We describe a recent method to show instability in Hamiltonian systems. The main hypothesis of the method is that some explicit transversality conditions – which can be verified in concrete systems by finite calculations – are satisfied.In particular, for several types of perturbations of integrable Hamiltonian systems, the hypothesis can be verified by just checking that some Melnikov-type integrals have non-degenerate zeros. This holds for Baire generic sets of perturbations in the $ C^r $-topology, for $ r \in [3, \infty) \cup \{\omega\} $. Our method does not require that the unperturbed Hamiltonian system is convex, or that the perturbation is polynomial, which are non-generic properties.Provided that the transversality conditions are verified, one concludes the existence of orbits which change the action coordinate by a quantity independent of the size of the perturbation.
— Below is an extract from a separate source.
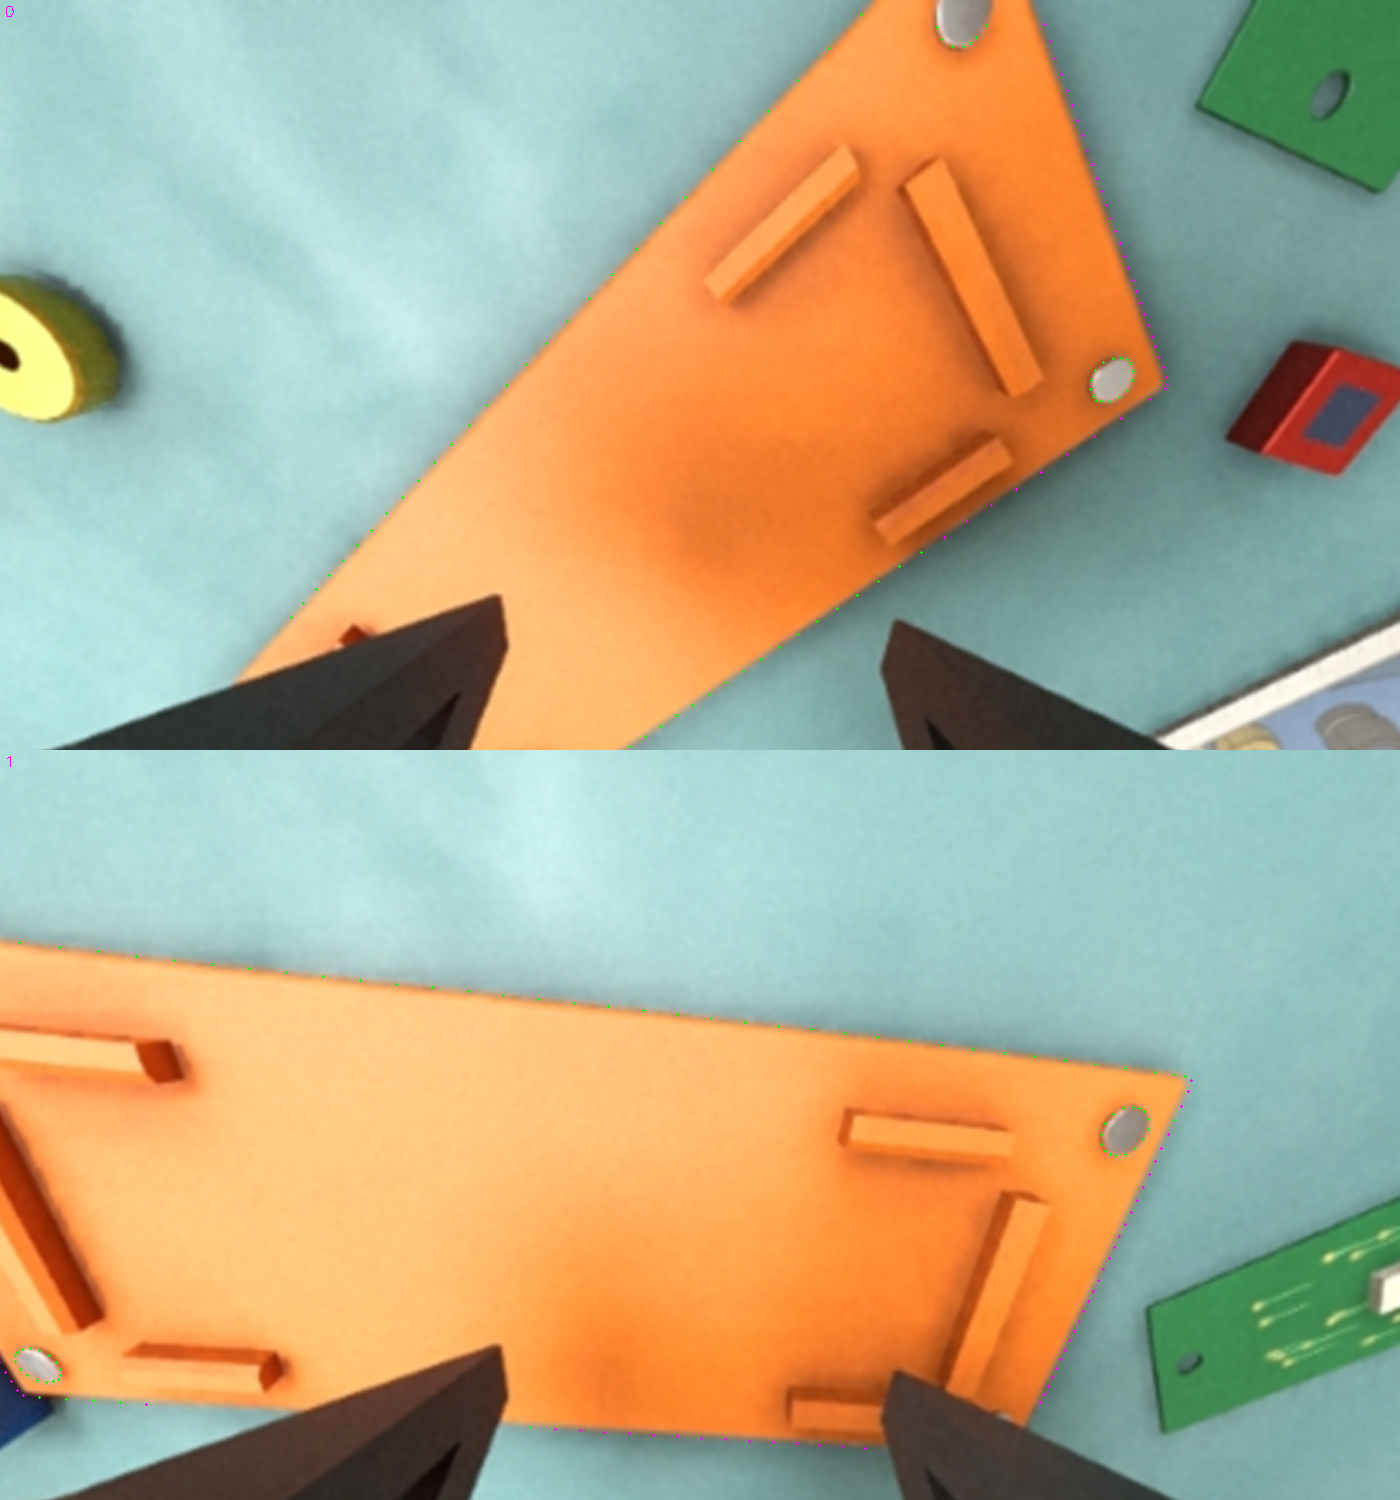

In fact, one can obtain orbits that follow any path in action space, up to an error decreasing with the size of the perturbation.

中文翻译：

---

哈密​​顿系统中不稳定性的一般机制：沿常双曲不变流形跳过

我们描述了一种新方法来显示哈密顿系统中的不稳定性。该方法的主要假设是，可以满足某些明确的横向条件（可以通过有限计算在混凝土系统中进行验证）。特别是对于可微积分哈密顿系统的几种类型的摄动，可以通过仅检查某些条件来验证该假设。 Melnikov型积分具有非简并零。对于$ C ^ r $拓扑中的Baire通用扰动集，在[3，\ infty）\ cup \ {\ omega \} $中，$ r \ in成立。我们的方法不需要非扰动的哈密顿系统是凸的，也不需要扰动是多项式的，这是非一般性质。只要证明了横向条件，一个结论是存在轨道，该轨道改变作用坐标的量与扰动的大小无关。实际上，人们可以获得在动作空间中遵循任何路径的轨道，误差随着扰动的大小而减小。